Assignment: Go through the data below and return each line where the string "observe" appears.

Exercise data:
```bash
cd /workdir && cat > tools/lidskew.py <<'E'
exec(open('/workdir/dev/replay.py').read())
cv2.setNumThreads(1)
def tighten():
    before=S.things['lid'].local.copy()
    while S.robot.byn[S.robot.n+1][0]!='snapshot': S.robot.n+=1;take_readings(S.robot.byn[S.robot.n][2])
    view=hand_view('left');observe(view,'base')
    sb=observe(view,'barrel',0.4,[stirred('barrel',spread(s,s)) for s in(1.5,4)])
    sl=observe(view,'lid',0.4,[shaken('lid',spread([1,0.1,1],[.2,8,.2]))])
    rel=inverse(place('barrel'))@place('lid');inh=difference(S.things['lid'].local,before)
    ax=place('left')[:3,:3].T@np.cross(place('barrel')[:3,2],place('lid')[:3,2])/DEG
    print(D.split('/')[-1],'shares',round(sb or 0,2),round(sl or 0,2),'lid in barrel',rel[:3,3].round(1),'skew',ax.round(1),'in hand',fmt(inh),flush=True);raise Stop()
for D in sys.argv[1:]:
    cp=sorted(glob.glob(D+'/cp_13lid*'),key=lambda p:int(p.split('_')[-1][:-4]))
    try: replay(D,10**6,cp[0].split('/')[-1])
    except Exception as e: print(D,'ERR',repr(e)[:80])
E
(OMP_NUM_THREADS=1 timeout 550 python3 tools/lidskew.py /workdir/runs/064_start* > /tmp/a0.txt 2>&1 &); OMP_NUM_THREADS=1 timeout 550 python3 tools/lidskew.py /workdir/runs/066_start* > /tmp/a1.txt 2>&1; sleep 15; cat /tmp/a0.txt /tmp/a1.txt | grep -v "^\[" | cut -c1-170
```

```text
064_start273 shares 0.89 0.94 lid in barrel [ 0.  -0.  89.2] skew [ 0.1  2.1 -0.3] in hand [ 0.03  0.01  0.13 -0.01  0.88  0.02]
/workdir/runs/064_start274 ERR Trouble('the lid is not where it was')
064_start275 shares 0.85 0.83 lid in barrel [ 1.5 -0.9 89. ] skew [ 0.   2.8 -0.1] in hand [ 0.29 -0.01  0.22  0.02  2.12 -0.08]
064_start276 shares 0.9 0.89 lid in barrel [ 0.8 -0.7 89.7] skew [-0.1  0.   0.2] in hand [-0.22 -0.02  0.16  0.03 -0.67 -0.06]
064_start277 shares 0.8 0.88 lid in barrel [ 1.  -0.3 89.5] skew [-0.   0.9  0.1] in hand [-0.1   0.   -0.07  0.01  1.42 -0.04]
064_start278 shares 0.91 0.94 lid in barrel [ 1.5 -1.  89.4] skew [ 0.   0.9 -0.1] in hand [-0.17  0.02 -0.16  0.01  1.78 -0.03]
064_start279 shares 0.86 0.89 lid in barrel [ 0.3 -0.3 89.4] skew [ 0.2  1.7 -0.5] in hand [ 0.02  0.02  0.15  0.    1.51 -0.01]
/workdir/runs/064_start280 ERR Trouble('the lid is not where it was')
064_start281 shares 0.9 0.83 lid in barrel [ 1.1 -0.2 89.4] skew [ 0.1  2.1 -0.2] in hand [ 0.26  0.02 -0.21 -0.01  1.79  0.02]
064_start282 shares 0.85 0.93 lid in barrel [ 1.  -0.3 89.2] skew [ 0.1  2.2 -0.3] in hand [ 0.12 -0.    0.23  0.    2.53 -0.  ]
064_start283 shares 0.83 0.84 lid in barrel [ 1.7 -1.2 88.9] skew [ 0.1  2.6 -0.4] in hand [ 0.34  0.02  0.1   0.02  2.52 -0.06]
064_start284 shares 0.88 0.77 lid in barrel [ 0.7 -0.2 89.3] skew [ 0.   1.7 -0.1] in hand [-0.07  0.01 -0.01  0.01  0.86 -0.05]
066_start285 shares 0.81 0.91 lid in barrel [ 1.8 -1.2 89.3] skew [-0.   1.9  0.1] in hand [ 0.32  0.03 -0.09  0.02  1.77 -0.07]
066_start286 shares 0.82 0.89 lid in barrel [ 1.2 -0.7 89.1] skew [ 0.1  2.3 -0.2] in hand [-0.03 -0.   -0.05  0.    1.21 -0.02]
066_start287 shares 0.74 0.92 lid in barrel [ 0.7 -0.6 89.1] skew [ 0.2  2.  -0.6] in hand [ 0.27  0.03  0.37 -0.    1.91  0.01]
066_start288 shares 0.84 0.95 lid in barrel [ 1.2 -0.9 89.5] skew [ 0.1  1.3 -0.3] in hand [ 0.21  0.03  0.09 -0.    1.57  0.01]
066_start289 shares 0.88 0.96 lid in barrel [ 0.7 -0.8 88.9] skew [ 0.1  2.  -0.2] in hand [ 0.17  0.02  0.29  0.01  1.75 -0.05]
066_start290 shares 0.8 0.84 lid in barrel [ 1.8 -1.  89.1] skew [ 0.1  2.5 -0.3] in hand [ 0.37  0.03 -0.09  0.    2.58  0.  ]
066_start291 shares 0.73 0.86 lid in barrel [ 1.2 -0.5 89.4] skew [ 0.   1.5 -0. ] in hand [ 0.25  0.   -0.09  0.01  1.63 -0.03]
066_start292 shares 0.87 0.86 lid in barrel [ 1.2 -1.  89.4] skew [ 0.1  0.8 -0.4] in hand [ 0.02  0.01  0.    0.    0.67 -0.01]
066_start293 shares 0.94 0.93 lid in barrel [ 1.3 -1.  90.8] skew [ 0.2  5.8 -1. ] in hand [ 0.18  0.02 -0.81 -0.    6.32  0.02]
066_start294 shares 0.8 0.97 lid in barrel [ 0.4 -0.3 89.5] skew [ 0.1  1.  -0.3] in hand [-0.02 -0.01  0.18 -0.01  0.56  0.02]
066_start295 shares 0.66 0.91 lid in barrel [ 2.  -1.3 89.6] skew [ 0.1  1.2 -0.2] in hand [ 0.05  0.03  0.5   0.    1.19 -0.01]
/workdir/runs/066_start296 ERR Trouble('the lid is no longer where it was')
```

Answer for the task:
    view=hand_view('left');observe(view,'base')
    sb=observe(view,'barrel',0.4,[stirred('barrel',spread(s,s)) for s in(1.5,4)])
    sl=observe(view,'lid',0.4,[shaken('lid',spread([1,0.1,1],[.2,8,.2]))])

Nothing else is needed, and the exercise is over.